Who can stop the Dragon Alibaba at NYSE?

One of the most talked about events of the year is now a reality. The e-commerce giant Alibaba has introduced its IPO to NYSE this month. It is incredible that the share prices rose by 30% on the first day of trading to upsurge the market value of the company to $230 billion, making it the fifth most valuable company after Apple ($614 billion), Google ($387 billion), Microsoft ($382 billion) and China Mobile ($259 billion). On the same day, stocks in Alibaba sold at about 25 times higher than the estimated 2015 underwriter’s projection.

As Alibaba’s IPO takes-off, a series of challenges are expected to follow native companies. The company profit dwarfs Amazon.com’s and eBay’s. It’s earning were around $1.35 billion between October-December, which is 100% higher YOY, and in the first three quarters accounted for $3.5 billion for the fiscal year, which ended in March. Amazon’s net income reported was $274 million for 2013 while eBay’s net income was $2.86 billion.

Not only Alibaba’s growing revenue, but also the tax benefits that company gets, poses a great challenge for its competitors to deal with. According to Alibaba’s prospectus, the tax paid by the company in the year 2013 was 11.9%. This lower tax slice for the company will be a competitive weapon against other global e-commerce giants. If we compare the tax paid by some of the US giants, the rate is much higher than the rate Alibaba paid, giving them a better profitability margin. The large tax benefit leveraged by Alibaba might prompt investors to look at the US-based industry leaders more critically and analyse how the tax benefit gained by Alibaba can yield more profit when compared to companies like Amazon, who have paid a huge amount of tax in percentage terms last year. As a result, Alibaba’s tax superiority might become a threat in the battle over global e-commerce domination.

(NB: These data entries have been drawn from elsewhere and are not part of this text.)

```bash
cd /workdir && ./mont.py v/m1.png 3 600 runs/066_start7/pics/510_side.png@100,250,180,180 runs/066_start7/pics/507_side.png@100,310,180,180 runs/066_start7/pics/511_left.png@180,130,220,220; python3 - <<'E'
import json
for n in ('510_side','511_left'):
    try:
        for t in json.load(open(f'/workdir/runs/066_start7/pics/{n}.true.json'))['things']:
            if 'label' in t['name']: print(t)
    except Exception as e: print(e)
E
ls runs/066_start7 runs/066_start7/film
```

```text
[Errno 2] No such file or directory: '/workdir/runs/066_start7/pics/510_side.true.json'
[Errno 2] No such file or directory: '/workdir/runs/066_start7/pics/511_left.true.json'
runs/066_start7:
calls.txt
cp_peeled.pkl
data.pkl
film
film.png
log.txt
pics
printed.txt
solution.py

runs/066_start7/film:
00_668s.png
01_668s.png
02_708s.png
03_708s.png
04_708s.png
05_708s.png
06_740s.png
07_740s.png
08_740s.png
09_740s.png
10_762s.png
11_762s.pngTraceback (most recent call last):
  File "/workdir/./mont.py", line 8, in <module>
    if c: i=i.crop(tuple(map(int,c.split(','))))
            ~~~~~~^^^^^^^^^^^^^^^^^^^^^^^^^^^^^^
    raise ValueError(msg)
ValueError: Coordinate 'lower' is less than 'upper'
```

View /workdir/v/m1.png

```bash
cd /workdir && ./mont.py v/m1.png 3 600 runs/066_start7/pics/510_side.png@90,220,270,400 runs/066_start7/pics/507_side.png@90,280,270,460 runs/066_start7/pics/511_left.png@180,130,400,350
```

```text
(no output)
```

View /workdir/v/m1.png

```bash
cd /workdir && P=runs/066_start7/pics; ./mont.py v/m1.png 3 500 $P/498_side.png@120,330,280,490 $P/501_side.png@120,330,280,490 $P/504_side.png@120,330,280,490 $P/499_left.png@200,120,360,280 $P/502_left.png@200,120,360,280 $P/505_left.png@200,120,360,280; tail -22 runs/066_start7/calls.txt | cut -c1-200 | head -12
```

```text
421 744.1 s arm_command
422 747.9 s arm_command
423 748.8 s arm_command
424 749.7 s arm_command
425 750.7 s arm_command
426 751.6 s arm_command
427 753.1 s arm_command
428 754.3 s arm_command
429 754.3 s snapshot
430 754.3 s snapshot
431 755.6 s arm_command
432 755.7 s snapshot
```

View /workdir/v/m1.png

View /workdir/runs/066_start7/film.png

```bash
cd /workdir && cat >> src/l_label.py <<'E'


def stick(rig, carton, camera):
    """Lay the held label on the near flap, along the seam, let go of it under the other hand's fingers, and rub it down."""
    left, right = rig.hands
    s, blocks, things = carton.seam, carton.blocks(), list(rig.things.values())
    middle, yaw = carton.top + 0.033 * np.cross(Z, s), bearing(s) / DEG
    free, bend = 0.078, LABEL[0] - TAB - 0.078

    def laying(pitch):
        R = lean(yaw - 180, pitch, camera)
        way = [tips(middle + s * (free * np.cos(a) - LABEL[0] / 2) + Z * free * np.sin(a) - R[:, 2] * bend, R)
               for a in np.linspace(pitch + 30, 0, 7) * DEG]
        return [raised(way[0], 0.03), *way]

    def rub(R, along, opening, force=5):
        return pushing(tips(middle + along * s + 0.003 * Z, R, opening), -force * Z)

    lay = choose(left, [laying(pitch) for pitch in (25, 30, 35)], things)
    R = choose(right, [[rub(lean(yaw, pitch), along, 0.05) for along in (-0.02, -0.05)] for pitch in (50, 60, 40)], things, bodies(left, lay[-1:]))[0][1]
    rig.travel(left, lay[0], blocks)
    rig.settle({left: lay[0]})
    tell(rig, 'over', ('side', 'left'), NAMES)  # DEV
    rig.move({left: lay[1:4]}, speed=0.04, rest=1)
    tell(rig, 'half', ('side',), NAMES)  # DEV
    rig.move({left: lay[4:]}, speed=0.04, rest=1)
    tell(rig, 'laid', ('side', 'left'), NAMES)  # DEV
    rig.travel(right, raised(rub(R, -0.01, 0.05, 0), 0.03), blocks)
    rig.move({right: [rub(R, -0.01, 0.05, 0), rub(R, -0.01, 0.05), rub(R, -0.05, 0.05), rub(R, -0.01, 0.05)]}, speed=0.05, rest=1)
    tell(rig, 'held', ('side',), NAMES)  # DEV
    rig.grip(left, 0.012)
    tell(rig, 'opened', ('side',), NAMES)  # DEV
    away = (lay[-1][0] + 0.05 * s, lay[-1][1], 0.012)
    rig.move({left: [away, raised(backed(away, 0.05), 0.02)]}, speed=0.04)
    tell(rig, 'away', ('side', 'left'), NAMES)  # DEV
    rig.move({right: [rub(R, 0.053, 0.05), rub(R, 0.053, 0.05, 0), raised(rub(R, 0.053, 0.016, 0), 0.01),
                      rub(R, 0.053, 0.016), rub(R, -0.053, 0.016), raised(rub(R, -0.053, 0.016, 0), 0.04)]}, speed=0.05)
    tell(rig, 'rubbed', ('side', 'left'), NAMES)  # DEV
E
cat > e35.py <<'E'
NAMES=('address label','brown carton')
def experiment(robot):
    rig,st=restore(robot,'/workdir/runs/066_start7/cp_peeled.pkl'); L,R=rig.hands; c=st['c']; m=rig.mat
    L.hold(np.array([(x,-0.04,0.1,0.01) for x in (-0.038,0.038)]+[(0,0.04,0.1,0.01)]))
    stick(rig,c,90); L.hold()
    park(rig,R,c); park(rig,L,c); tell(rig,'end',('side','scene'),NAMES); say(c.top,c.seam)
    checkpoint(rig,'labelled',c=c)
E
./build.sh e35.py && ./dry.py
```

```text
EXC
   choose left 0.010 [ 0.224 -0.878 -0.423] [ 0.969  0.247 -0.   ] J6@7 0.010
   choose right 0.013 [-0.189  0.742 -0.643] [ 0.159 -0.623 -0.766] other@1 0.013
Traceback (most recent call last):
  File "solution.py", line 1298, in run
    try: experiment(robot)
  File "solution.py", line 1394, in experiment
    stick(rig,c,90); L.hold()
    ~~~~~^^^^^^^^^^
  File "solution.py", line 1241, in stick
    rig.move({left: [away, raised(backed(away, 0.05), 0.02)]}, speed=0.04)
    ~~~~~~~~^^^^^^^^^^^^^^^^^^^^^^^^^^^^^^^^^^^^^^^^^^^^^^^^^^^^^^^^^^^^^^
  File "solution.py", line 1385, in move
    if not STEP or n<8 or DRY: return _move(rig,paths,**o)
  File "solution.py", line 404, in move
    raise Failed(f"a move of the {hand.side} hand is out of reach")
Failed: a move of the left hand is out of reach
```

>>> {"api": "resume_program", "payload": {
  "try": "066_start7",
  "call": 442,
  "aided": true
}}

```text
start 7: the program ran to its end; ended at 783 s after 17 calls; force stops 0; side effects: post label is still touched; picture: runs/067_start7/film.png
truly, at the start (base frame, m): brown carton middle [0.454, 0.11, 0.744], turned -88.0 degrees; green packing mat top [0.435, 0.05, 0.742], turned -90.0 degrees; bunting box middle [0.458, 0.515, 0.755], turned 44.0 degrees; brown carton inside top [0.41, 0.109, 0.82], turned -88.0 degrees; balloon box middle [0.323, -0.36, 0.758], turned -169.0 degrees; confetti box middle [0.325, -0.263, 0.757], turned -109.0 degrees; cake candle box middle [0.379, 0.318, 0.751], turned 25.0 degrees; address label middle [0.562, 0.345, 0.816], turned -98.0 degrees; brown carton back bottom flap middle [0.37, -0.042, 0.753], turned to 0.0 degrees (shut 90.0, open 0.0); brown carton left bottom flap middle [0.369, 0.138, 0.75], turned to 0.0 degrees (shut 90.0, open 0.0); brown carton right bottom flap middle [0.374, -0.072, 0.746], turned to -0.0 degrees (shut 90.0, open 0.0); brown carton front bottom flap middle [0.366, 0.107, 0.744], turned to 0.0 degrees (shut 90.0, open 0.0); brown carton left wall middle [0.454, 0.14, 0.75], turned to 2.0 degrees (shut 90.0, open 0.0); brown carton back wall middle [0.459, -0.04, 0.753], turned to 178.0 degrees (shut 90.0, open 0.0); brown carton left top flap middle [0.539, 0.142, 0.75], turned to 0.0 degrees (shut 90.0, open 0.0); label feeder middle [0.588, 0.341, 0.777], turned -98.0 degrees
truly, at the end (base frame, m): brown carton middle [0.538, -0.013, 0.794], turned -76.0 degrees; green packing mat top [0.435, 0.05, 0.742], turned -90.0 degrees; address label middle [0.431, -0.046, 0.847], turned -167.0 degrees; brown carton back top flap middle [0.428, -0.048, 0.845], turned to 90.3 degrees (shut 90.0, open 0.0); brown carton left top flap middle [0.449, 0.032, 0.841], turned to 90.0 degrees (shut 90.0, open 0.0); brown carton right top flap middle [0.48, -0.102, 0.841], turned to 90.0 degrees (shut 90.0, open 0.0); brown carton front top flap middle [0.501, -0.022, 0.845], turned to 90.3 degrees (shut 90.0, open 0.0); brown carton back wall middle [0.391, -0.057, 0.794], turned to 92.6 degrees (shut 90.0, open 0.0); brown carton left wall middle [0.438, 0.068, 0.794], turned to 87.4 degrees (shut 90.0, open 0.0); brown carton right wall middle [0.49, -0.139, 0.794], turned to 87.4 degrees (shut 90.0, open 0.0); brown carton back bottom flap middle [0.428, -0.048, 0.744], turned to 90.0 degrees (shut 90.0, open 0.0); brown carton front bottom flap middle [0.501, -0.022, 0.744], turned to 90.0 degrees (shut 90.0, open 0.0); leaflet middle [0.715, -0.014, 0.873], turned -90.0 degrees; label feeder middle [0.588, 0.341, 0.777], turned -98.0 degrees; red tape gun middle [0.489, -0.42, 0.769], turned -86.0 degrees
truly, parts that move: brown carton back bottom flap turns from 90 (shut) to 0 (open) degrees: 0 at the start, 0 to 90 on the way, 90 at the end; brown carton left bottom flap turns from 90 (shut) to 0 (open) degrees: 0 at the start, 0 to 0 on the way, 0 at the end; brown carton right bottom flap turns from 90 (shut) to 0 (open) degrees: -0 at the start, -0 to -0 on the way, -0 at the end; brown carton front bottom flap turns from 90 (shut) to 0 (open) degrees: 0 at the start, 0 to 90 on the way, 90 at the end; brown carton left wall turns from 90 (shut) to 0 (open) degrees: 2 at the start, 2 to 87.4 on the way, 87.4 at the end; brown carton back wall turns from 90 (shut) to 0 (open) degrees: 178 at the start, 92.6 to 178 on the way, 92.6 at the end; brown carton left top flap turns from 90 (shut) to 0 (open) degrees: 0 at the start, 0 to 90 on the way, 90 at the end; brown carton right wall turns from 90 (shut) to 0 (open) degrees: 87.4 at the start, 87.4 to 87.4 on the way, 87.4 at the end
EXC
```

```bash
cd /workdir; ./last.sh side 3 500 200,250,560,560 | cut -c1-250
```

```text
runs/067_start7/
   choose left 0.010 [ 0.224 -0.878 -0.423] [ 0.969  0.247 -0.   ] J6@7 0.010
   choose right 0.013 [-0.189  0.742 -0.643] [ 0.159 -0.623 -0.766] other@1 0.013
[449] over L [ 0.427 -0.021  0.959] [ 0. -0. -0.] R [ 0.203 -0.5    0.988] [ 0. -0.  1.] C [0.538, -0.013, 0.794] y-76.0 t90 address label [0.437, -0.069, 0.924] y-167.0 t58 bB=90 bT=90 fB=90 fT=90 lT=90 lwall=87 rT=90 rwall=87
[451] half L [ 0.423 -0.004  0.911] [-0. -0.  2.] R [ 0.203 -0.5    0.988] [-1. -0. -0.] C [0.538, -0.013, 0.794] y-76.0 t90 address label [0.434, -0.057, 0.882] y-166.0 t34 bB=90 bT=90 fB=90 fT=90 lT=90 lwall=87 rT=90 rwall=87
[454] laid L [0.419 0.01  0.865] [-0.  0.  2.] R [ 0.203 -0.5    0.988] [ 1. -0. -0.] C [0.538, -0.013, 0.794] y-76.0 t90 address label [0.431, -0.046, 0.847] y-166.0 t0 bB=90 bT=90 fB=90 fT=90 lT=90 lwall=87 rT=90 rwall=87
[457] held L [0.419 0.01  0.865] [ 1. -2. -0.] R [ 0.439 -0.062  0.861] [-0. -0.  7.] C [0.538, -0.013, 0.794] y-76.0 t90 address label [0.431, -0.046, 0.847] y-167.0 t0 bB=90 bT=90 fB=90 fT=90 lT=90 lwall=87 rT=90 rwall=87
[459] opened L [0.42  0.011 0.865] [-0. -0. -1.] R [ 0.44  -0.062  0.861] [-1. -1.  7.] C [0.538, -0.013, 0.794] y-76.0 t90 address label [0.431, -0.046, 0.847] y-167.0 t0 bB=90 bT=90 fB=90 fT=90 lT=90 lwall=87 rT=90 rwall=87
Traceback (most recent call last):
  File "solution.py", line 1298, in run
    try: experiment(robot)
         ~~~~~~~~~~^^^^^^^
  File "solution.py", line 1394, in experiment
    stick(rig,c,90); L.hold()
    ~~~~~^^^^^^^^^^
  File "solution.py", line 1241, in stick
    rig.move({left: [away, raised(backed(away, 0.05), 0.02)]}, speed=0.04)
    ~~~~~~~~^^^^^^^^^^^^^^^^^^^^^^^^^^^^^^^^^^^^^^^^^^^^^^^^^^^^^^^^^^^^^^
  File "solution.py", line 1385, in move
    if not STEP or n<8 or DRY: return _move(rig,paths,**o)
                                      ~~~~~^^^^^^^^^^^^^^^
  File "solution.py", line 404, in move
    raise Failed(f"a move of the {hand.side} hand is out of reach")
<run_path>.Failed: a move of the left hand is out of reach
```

Up until now the whole kit and caboodle looks good for Alibaba. However it is not the complete scene, as the company has their own set of challenges to overhaul. Some of the major challenges have been listed below:

  • Being a non-US company, Alibaba’s shareholders will get less protection compared to that which US companies offer.
  • The Alibaba partnership will have the rights to nominate the majority of the Company’s directors, and two of the major shareholder SoftBank and Yahoo should give their consent for the partnership nominees every year.  The enforcement might hamper the board-level decision making which might affect the overall ability to influence investors.
  • One of the foremost challenges that can affect the prospective shareholder decision is that the shareholders will buy their shares in the US, but they will have to coordinate with the authorities in China. This means Chinese taxes will apply on dividends or benefits if the Company is deemed a “resident enterprise “in China.
  • Some of the other challenges, such as the Government’s strict control over Chinese Internet infrastructure, regulatory challenges on Alipay, anti-monopoly laws in China, and Chinese economic slowdown can impact the decision making of the shareholders who are willing to invest their money in Alibaba.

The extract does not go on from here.